I shouldn’t have to stay up at night, wondering where she is and if she’s okay. That should be her job. I’m the eighteen-year-old. I’m allowed to mess up.
Resting the back of my head on the wall behind me, I whisper, “I wish you were here.” My voice cracks as my hand shakes the fragile photo. “Everything would be different. I would have a mom.” Glancing down at my lap, I frown. “I would be happy, but you took that all away when you left. I know you're at peace, I just wish I was too.”
Placing the photo down, I cover the box and slide it under my bed.

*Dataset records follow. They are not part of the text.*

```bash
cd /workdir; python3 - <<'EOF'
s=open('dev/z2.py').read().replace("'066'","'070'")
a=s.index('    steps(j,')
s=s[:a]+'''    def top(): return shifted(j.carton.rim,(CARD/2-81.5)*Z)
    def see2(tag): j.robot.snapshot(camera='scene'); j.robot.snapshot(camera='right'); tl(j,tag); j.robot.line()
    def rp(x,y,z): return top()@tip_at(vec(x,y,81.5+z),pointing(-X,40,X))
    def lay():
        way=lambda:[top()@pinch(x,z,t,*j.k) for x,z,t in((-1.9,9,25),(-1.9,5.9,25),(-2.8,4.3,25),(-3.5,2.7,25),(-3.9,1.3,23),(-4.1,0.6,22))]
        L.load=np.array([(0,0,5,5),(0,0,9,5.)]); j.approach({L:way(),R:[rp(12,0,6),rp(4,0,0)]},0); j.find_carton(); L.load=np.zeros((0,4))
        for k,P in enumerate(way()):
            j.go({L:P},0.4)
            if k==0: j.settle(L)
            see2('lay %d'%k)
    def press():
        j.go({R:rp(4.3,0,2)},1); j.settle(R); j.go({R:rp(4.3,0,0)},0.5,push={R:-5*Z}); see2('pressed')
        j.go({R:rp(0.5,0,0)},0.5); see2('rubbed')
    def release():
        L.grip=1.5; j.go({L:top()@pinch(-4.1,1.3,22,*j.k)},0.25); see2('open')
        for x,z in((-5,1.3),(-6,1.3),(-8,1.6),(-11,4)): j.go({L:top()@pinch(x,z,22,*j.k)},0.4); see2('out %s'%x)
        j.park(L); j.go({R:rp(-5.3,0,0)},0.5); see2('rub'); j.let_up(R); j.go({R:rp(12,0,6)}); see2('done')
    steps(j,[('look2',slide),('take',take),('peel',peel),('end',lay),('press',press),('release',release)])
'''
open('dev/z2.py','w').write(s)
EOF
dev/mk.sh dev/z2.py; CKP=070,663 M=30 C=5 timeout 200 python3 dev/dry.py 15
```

Squeezing my eyes shut, I wipe the tears rolling down my face. “Please help us, Dad.”
TWENTY-SIX
LEO
Trinity’s mom grounded her because of me. I scold myself. I should have been more considerate and careful. Our days together are limited. Now, many will be wasted due to the fact that she lied to her mom. Which is my fault. But Trinity is eighteen years old, yet her mom treats her like a five-year-old.
It’s funny how Trinity’s mom thinks she can keep me away from her. I always get my way. If I have to sneak my way through her bedroom window to see her each day, then I will.
I would do anything for that girl.
I see the sadness in Trinity’s eyes when she thinks about her mom. I long to take away her hurt, but all her mom seems to do is hurt her even more. What will keeping her away from me do? That will only fuel Trinity’s anger more.
I want to see her so badly. It’s been three days since I dropped her off at her house. The next thing I knew, she was calling me, and I instantly heard the emotion in her voice. When she informed me she was grounded, I hurt for both Trinity and me. Nothing and no one will keep us apart. I’ll be the best ninja anyone has ever seen.
“Leonidas, focus!” Mom snaps and points to the paper in front of me.